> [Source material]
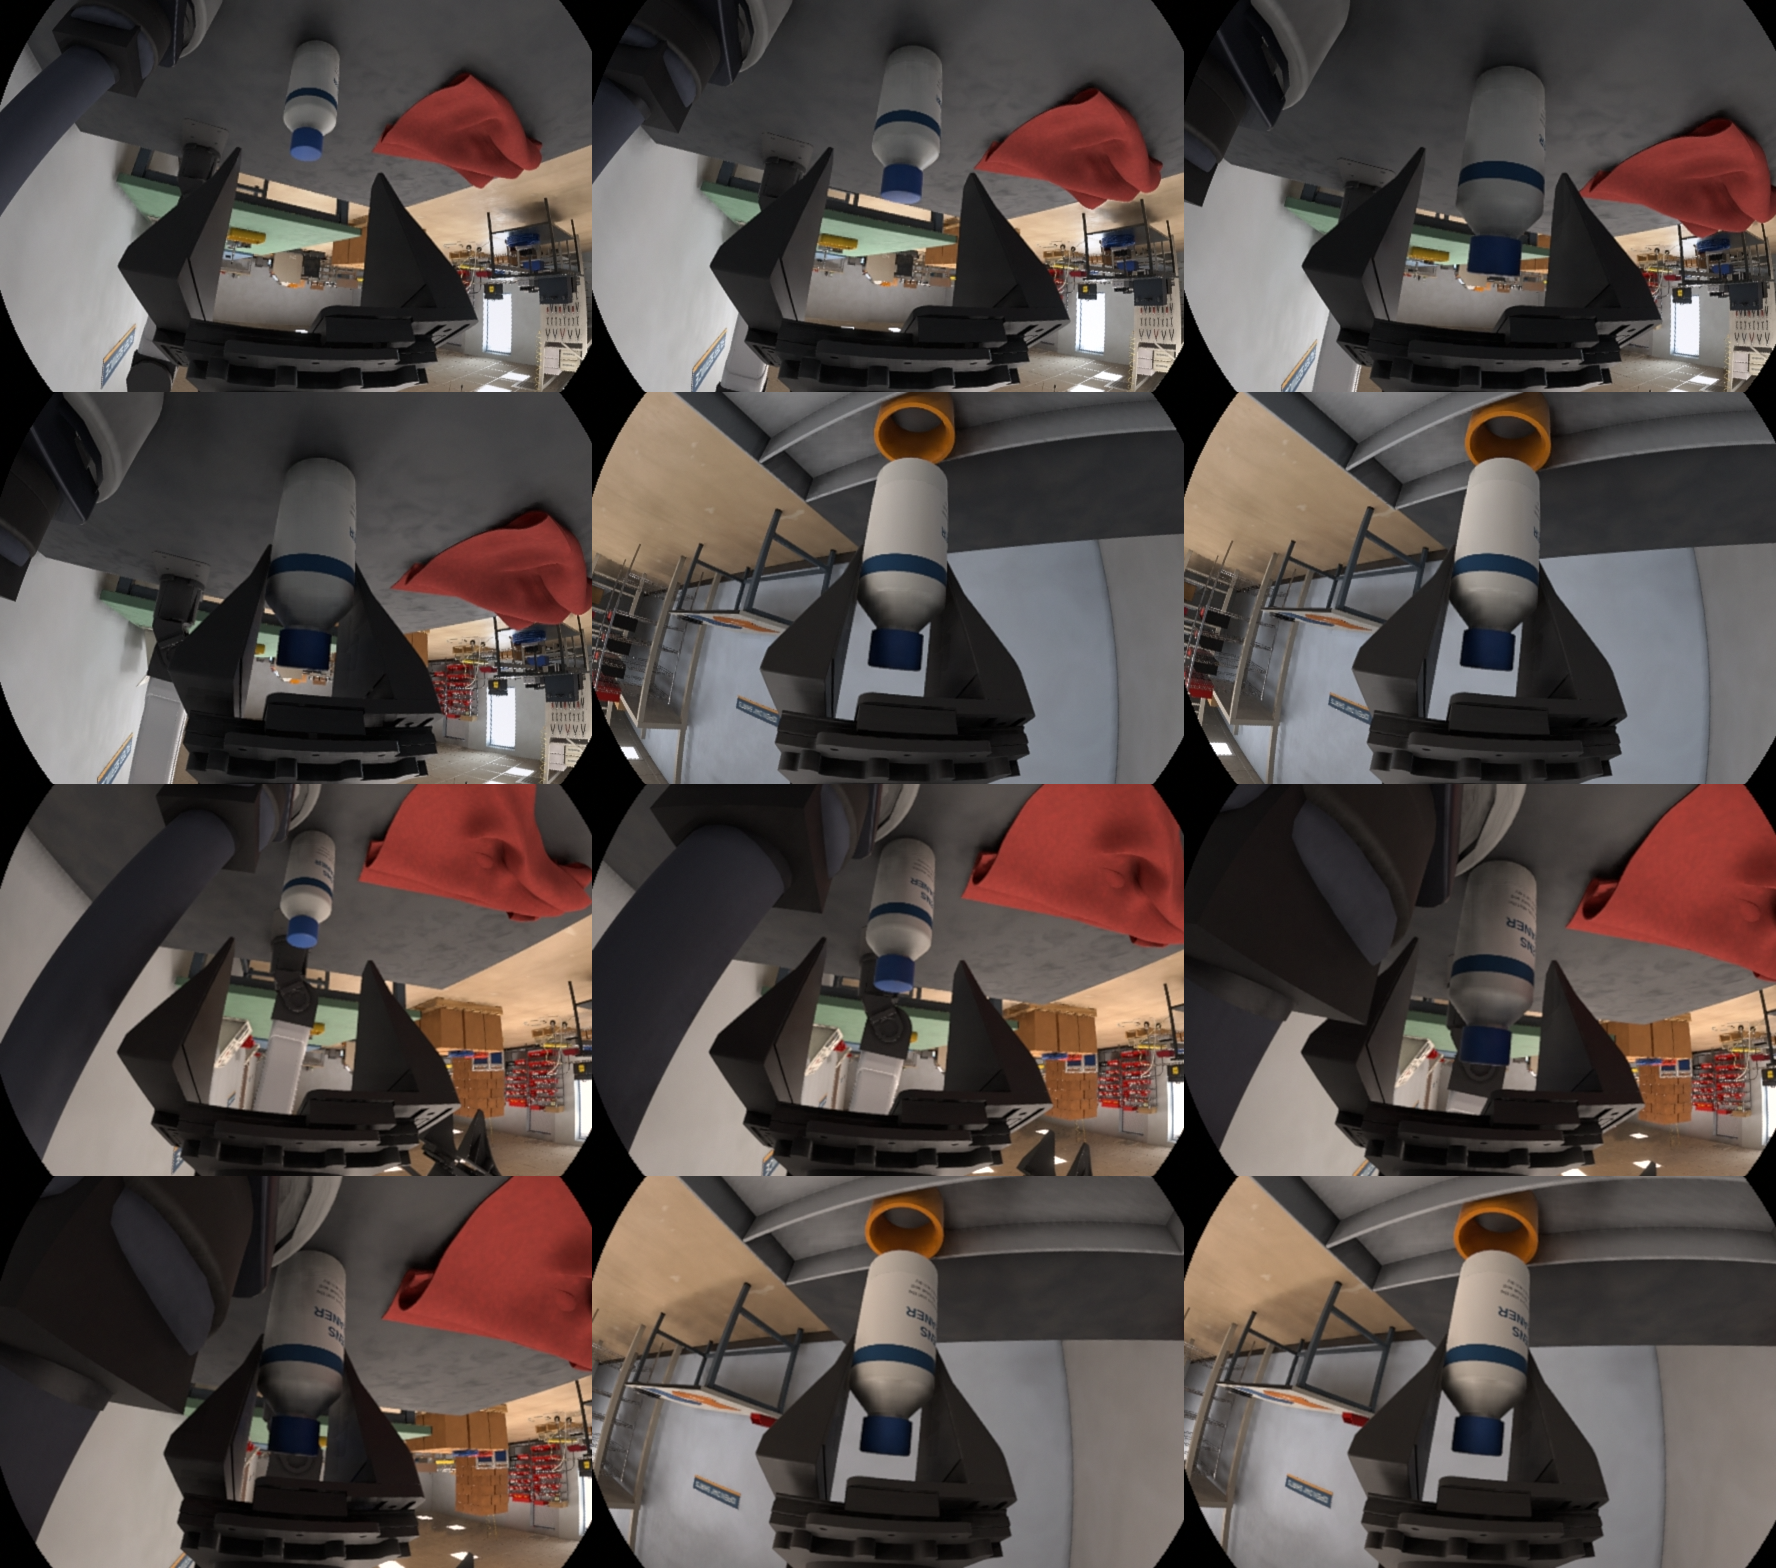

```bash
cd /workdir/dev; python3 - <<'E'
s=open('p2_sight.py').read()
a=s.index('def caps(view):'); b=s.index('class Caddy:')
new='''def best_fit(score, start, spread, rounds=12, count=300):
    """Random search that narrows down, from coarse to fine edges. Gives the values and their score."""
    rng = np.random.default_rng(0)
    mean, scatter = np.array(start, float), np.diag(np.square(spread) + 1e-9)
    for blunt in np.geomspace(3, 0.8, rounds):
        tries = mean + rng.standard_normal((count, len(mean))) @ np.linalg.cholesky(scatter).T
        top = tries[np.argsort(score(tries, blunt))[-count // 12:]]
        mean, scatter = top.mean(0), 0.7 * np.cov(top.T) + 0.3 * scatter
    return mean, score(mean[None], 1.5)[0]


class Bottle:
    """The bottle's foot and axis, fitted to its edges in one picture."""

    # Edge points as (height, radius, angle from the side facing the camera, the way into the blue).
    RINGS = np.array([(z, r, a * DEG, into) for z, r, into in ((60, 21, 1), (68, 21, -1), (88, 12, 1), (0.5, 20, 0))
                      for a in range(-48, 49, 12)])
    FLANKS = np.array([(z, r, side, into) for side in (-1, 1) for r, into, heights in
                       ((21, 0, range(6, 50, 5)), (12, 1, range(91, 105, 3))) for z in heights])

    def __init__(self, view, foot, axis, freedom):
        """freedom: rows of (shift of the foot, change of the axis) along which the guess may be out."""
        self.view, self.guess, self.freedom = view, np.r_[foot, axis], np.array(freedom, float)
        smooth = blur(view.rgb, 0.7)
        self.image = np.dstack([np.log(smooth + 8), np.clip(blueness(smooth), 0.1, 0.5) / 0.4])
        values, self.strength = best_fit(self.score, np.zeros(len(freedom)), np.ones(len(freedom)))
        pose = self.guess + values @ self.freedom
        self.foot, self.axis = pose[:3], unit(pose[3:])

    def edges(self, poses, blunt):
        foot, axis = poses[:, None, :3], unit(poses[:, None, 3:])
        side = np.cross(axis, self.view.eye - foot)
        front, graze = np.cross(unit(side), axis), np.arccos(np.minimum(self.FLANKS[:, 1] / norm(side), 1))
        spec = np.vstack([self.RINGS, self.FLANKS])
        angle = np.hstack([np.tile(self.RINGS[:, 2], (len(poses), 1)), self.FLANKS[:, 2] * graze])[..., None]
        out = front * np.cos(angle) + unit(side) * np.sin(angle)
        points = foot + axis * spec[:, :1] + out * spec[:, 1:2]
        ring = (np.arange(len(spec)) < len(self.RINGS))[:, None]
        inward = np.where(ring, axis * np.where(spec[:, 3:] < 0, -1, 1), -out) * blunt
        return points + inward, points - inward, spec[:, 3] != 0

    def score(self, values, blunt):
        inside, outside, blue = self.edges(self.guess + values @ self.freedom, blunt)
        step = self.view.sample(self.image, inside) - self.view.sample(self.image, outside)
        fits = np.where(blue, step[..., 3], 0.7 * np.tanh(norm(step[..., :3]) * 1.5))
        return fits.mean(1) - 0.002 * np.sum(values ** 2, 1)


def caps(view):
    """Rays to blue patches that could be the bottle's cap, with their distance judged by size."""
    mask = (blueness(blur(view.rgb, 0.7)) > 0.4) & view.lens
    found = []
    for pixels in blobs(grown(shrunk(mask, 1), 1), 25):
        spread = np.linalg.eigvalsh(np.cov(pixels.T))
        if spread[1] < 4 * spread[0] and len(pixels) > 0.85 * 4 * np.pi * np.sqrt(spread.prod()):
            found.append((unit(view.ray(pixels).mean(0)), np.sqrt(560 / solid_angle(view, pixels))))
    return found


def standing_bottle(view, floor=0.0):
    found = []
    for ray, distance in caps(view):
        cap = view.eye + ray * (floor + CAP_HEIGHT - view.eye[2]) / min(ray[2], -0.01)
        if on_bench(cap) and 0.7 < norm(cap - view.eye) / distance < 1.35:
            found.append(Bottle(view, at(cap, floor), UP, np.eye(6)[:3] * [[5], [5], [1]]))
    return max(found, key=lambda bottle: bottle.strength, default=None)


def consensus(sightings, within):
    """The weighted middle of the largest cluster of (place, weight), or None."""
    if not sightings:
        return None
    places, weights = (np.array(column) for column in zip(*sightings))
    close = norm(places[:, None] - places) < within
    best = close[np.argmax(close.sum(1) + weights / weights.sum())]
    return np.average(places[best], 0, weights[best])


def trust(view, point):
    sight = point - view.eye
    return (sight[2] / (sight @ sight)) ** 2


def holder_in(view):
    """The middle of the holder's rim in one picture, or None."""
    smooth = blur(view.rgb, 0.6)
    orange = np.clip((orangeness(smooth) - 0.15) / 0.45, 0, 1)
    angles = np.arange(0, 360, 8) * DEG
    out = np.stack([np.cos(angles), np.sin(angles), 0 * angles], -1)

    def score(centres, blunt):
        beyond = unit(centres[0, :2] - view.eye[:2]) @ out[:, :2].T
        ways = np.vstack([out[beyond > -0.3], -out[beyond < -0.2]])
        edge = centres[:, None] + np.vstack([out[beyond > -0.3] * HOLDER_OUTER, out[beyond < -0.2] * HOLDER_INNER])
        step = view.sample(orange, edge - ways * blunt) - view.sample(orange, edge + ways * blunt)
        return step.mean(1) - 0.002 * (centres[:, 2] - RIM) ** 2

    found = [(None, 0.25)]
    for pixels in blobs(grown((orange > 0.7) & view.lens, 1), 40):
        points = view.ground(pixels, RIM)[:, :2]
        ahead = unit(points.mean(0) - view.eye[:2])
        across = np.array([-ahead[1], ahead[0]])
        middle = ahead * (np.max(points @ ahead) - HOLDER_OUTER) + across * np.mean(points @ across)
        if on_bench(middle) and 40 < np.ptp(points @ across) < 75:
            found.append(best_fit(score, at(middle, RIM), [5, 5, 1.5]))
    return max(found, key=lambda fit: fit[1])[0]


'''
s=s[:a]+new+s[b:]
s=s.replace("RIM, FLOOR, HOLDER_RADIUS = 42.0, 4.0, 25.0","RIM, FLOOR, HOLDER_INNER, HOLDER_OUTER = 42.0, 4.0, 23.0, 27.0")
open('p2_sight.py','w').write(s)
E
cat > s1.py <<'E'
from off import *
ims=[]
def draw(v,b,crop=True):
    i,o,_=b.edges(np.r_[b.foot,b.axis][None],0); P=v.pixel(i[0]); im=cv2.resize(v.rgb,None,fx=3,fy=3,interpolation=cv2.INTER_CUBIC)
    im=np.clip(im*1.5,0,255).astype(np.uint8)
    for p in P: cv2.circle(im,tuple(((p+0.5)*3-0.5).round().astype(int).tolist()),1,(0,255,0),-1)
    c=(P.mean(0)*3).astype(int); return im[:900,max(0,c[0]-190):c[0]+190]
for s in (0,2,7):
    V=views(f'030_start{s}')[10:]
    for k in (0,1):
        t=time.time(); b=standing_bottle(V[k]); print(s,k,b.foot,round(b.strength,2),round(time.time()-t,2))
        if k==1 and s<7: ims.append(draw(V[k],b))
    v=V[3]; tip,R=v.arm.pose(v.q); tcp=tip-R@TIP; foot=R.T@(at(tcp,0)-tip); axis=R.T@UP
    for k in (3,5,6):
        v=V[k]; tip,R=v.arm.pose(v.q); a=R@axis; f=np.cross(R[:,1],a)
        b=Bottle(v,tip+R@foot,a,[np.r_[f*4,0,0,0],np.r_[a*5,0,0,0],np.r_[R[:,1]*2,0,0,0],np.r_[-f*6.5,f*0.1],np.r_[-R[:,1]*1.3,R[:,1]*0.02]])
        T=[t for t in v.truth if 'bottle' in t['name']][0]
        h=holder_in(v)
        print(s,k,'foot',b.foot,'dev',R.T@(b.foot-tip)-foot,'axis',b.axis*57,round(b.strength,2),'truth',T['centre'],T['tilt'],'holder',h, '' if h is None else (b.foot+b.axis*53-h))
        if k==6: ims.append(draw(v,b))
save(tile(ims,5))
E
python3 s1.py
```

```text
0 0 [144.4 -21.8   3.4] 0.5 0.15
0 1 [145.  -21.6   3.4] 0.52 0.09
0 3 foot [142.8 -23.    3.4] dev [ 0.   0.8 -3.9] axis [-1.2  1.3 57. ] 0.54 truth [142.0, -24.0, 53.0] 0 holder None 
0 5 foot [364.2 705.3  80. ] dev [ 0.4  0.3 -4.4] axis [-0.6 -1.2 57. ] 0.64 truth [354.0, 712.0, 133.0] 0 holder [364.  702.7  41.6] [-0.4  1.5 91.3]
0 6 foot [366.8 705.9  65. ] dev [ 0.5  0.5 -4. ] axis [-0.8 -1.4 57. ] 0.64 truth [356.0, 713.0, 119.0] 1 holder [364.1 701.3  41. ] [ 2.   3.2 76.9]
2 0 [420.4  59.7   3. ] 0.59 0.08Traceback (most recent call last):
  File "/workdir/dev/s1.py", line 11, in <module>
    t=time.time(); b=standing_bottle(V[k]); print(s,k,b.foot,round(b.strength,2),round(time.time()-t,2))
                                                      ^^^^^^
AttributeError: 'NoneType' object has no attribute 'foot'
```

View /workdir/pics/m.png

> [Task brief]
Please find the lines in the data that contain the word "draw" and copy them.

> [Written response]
def draw(v,b,crop=True):
        if k==1 and s<7: ims.append(draw(V[k],b))
        if k==6: ims.append(draw(v,b))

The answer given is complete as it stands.